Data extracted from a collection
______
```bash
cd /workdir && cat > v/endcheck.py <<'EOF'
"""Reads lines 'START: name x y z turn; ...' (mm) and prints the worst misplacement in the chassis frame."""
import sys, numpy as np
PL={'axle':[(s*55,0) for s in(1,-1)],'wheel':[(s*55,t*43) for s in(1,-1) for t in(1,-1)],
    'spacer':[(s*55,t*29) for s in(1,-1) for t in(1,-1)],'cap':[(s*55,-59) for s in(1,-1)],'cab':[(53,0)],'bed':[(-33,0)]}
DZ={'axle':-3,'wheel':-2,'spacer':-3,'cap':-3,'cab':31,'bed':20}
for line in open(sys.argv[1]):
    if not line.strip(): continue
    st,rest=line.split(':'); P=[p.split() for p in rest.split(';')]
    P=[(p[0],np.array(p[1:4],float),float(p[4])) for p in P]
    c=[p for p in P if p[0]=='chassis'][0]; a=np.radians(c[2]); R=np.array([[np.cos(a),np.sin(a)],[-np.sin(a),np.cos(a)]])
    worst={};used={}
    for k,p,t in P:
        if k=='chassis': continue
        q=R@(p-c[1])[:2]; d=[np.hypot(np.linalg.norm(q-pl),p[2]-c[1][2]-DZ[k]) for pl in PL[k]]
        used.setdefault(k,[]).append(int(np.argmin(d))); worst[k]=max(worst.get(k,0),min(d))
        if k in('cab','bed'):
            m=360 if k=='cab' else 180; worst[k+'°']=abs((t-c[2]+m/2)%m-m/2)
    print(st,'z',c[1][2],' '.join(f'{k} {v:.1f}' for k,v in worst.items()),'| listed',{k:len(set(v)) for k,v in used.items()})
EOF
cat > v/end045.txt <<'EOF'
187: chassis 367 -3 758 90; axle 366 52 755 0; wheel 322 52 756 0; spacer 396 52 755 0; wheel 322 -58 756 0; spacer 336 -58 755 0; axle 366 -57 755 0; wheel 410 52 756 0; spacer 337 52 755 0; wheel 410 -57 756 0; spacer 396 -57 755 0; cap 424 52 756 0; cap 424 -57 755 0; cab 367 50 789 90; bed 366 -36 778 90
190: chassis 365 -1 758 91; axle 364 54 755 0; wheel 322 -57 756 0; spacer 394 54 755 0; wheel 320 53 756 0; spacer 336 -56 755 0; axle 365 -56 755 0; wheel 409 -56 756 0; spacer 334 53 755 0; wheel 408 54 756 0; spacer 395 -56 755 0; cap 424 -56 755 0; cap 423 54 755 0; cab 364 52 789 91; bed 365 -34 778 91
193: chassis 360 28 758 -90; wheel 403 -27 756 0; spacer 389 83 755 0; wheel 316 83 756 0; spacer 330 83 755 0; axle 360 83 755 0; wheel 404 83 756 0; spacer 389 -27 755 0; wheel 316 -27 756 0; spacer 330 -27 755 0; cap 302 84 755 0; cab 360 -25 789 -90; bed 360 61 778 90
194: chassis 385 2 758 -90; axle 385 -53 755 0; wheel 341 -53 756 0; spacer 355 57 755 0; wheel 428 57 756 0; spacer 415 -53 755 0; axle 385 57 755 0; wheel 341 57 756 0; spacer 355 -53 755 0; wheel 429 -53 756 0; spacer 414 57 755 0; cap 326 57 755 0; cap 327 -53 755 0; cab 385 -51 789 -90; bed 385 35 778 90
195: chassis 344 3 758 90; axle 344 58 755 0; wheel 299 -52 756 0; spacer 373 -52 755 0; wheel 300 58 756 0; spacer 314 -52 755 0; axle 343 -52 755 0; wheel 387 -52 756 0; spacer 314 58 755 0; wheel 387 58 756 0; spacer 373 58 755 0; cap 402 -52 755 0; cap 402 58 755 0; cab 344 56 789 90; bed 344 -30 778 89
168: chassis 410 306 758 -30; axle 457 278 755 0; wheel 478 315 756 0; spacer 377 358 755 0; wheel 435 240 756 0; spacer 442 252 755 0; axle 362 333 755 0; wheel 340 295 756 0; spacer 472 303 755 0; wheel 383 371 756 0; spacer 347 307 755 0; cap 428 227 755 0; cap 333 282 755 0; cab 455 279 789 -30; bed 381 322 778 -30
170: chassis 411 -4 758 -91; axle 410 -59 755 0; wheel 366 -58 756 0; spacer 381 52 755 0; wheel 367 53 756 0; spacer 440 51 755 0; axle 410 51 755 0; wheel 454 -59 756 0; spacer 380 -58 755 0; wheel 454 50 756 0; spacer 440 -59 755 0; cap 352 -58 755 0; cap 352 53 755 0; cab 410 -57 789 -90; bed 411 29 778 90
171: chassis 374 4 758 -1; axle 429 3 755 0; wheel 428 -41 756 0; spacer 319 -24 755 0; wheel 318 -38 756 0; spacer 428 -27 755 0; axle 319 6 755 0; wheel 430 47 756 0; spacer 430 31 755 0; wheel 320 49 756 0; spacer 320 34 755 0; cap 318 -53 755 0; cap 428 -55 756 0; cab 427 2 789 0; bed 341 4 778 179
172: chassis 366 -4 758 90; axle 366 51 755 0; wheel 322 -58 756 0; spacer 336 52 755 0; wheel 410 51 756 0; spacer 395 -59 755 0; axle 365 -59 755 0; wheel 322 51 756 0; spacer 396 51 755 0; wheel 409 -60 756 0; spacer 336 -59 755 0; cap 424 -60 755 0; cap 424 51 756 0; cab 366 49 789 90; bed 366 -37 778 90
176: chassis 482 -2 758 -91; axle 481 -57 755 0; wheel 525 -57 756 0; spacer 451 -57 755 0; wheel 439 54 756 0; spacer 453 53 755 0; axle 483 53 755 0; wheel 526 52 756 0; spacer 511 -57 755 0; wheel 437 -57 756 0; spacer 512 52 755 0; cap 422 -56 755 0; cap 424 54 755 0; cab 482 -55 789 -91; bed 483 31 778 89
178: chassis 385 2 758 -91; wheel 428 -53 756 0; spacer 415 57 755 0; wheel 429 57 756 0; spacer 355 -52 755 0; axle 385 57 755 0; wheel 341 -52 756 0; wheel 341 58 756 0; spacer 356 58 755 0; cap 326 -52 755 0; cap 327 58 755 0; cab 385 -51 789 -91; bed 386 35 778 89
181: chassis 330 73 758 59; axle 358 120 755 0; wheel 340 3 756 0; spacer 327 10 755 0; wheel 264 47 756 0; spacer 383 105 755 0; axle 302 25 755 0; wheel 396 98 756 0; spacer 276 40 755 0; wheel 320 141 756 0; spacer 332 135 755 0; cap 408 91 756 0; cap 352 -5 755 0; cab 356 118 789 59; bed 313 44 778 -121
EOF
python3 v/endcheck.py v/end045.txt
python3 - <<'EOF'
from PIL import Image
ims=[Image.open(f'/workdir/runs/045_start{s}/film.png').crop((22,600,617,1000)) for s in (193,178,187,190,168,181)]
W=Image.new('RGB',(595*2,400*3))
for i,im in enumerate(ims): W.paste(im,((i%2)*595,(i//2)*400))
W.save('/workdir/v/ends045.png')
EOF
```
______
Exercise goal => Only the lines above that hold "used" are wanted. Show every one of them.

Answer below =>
    worst={};used={}
        used.setdefault(k,[]).append(int(np.argmin(d))); worst[k]=max(worst.get(k,0),min(d))
    print(st,'z',c[1][2],' '.join(f'{k} {v:.1f}' for k,v in worst.items()),'| listed',{k:len(set(v)) for k,v in used.items()})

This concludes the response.